C’est vrai, il ne descend pas en personne pour résoudre nos problèmes d’un coup de baguette magique. Ca, c’est que NOUS, nous pensons être le meilleur pour nous…
Mais si nous acceptons de comprendre que Dieu sait mieux que nous ce qui est bon pour nous, alors nous verrons de façon claire, qu’Il est présent dans le sourire de cet ami qui partage notre peine, de ce professionnel de santé dans le regard de qui nous trouvons une vraie compassion un vrai souci de soulager nos douleurs et chacun d’entre nous pourra trouver les exemples adaptés à sa propre situation.

Dieu marche avec nous tout le temps et si nous ne le voyons pas c’est peut-être parce que – aveuglés par la souffrance des difficultés – nous ne pouvons pas, ou nous ne voulons plus le voir.

Une fois cette certitude établie, nous pouvons nous pencher sur le texte de l’Evangile.

« Moi, je suis le pain vivant, qui est descendu du ciel : si quelqu'un mange de ce pain, il vivra éternellement. Le pain que je donnerai, c'est ma chair, donnée pour que le monde ait la vie.»

Sachons regarder au-delà ce qui bloque les Juifs de ce texte…
Ils s’arrêtent sur les mots et ne cherchent pas à comprendre le sens.
Notez au passage qu’eux seuls ont ces interrogations…

Les très nombreuses Personnes qui étaient présentes ne comprennent sans doute pas tout de ce que Jésus leur dit, mais elles viennent de pouvoir se nourrir grâce à lui…
Du coup, de façon très « terre à terre », elles sont attentives à ce que Jésus leur dit.
Je viens de le dire, elles ne comprenaient sans doute pas tout, mais au moins avaient elles leur esprit assez ouvert pour entendre tout le message du Christ et ne pas fermer leurs oreilles et surtout leurs cœurs parce que quelques mots peuvent leur sembler difficile à comprendre.

Dans cet Evangile, le Christ, une nouvelle fois, nous demande de le suivre…
Il nous demande de caler notre vie sur la sienne pour obtenir la vie éternelle.

Et une fois encore, Jésus ne donne pas la vie éternelle comme une récompense…
Une fois encore, j’insiste sur le fait que Dieu ne donne pas de bons points.
Une fois encore, j’insiste sur le fait qu’il n’est pas un apothicaire  qui aurait un grand livre avec les noms de chacun d’entre nous et qui mettrait un rond vert en face de ces noms quand nous faisons une bonne action ou une croix rouge quand nous en faisons une mauvaise.

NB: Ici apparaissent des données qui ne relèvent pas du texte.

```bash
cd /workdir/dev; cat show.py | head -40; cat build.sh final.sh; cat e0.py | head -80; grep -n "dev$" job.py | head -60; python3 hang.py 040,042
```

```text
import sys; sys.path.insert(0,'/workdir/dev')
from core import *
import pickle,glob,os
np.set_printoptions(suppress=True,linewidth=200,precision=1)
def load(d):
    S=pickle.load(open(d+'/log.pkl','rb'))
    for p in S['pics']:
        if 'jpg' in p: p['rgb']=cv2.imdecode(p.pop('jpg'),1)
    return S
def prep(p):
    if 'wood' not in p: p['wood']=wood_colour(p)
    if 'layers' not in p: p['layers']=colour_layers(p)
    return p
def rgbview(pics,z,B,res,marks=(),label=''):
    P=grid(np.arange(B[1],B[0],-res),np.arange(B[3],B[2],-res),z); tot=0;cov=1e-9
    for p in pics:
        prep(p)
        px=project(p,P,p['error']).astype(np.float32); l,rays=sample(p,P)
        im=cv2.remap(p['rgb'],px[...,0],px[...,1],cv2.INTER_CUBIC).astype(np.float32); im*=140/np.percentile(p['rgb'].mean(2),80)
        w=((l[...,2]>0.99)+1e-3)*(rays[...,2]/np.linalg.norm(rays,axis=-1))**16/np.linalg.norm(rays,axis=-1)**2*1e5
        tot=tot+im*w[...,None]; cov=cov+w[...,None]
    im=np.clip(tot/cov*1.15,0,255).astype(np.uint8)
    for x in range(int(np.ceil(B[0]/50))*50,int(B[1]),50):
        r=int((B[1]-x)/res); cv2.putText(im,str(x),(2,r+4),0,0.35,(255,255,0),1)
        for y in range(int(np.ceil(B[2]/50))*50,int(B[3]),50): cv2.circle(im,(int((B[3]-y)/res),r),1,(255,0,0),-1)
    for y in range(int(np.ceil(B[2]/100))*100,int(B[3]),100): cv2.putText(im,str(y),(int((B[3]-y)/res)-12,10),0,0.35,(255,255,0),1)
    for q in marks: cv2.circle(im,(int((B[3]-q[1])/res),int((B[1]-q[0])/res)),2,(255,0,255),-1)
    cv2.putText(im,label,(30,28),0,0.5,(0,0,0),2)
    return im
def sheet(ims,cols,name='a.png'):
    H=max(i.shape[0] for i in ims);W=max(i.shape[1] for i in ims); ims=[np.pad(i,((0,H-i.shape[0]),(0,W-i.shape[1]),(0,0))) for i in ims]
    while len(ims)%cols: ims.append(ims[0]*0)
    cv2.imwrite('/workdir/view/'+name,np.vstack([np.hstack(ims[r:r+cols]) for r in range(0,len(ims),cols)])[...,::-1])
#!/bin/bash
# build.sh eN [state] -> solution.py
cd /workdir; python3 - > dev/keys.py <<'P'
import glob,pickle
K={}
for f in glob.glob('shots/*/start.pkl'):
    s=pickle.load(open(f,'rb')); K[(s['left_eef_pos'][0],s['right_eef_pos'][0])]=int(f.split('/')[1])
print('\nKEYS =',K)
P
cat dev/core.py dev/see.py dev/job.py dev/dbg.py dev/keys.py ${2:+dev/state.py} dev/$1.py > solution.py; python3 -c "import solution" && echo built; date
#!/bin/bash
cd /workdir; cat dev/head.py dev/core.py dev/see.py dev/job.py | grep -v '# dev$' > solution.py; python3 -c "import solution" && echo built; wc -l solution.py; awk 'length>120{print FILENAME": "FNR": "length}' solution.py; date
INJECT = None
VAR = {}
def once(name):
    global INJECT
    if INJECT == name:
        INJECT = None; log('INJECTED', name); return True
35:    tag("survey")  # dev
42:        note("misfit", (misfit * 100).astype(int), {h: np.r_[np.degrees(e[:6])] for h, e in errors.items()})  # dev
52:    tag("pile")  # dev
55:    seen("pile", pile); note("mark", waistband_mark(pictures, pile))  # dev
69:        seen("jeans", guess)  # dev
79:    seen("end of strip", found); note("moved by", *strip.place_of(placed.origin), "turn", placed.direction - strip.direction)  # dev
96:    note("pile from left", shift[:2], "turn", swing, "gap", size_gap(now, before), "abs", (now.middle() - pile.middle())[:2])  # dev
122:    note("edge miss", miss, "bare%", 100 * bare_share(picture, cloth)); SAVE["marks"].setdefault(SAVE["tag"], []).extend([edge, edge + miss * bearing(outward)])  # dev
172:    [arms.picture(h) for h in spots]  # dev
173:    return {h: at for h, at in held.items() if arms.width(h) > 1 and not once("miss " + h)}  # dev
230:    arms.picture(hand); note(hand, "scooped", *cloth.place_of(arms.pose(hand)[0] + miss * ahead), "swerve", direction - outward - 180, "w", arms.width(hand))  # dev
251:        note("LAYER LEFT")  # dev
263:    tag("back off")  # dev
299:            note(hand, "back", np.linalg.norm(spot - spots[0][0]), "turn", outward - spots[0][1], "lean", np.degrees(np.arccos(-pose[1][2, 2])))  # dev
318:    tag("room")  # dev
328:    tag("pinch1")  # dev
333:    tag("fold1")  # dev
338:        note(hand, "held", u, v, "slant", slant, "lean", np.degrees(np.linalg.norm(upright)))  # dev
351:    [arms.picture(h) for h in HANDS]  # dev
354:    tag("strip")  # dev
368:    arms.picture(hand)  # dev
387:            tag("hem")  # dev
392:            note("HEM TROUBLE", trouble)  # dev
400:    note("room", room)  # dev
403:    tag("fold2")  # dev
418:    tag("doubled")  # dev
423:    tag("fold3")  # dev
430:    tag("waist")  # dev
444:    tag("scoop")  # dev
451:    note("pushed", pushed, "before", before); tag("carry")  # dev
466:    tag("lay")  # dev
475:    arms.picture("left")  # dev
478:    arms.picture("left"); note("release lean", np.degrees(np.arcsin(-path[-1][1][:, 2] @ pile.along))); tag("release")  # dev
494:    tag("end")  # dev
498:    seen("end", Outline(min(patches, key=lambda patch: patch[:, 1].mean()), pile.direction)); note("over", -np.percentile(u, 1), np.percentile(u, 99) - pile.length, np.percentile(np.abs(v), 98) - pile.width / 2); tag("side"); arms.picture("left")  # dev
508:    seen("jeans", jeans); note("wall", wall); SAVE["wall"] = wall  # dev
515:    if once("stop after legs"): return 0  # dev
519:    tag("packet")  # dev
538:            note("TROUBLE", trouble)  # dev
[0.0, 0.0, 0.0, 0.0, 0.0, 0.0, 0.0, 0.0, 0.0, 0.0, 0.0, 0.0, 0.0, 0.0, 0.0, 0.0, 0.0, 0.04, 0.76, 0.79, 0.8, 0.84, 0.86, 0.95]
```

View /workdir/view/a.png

Il nous aime et c’est tout.

Et si le Christ nous dit que c’est en calant nos vies sur la sienne que nous obtiendrons la vie éternelle, c’est simplement parce que ce n’est qu’en agissant à son image que nous aurons une vie qui nous permettra de comprendre le bonheur que représente la vie éternelle et de la rejoindre vraiment.

Pour terminer nous trouvons le très court texte de la seconde lecture.

C’est ce texte qui nous dit que chaque fois que nous participons aux sacrements et plus particulièrement à l’Eucharistie, nous faisons un corps à corps avec Dieu, que nous puisons à la source et que nous refaisons « le plein » si je puis dire, pour repartir dans le monde à la suite du Christ.